Paavan Nanda, Ex Co-founder, Zostel, who led the process, said, “We welcome the judgement by the tribunal. Beyond the monetary compensation, it was a fight for our rights and reputation. We are extremely relieved with the judgement that the arbitral tribunal has pronounced after diligently evaluating the merits and evidences produced by us over the last 3 years.”

“The tribunal held that the Term Sheet between Zostel and OYO was a binding agreement. The order stated that OYO breached the Term Sheet by not executing Definitive Documents due to OYO’s internal issue. The Tribunal recognised that the transaction was consummated as ZO Rooms transferred the entire business in 2016. As a result of the breach, which was not caused by any default on part of the ZO and its shareholders, ZO Rooms’ Shareholders are entitled to issuance of decree of specific performance directing the parties to execute definitive agreement,” the statement said.

What went wrong

Both companies have been fighting against each other over a 2015 deal under which ZO claimed OYO had acquired the company while OYO maintained the deal fell through after due diligence and that it has plenty of reasons for not acquiring the company.

ZO Rooms and OYO had entered into talks for a merger in 2015, executing an agreement on 26th November 2015. ZO Rooms claims that it completed its obligation under the agreement and transferred the business but OYO failed to transfer 7 per cent to the ZO Room’s shareholder, which eventually led to the recently concluded Arbitration.

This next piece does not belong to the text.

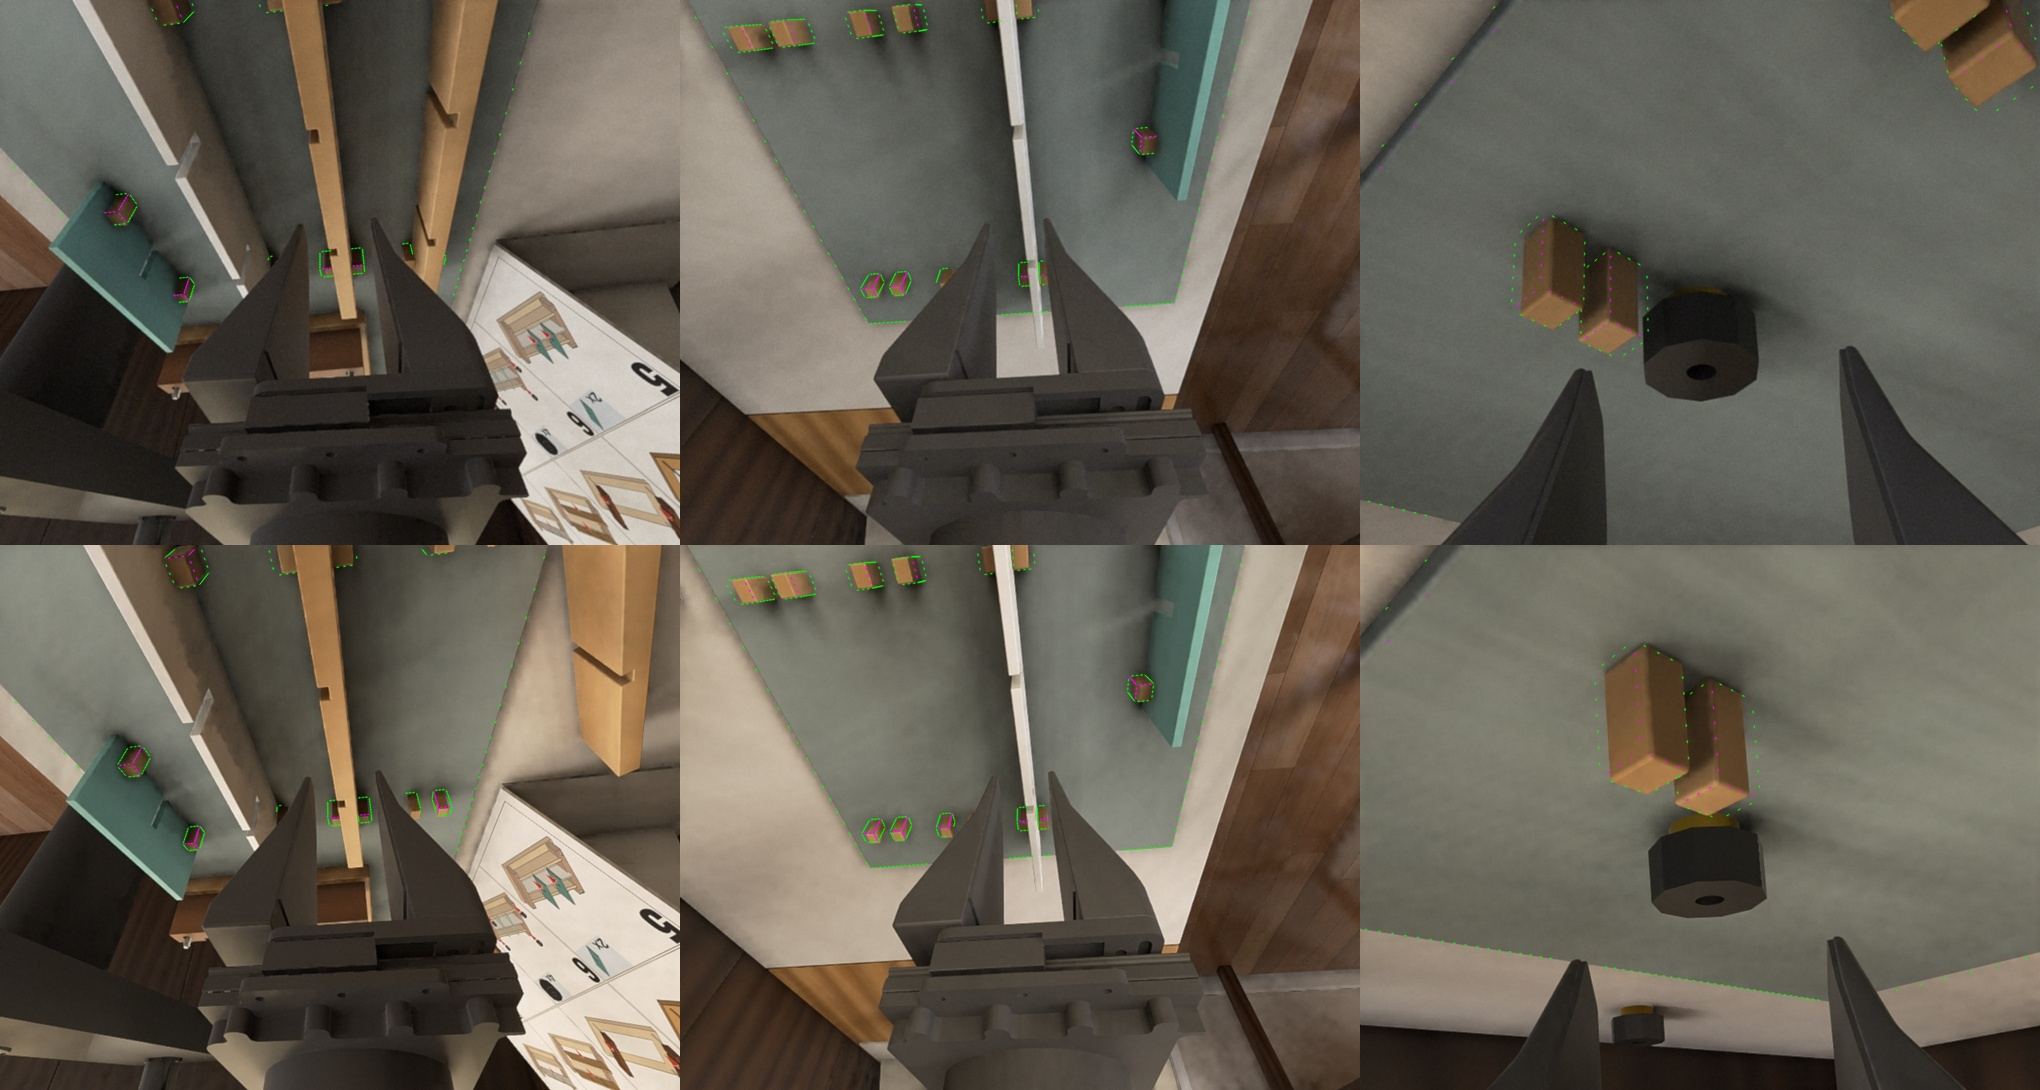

Following the Supreme Court Directive in October 2018, Justice AM Ahmadi was appointed as the sole Arbitrator.

OYO had also dragged smaller rival ZO Rooms to the court over allegations pertaining to harassment and blackmailing to for fulfil unreasonable demands.

“As per a very recent regulatory filing with the Ministry of Corporate Affairs, OYO has raised $7.31 million at a share price of $58,490 as a part of its Series F1 round, valuing OYO at a whopping $9 billion. If the order from the Arbitrator is to be given effect, allotment of 7 per cent to ZO Rooms’ shareholders will make this outcome the biggest exit in the Indian start-up ecosystem, surpassing the Snapdeal-Freecharge Deal of $400 million back in 2015,” Zostel said.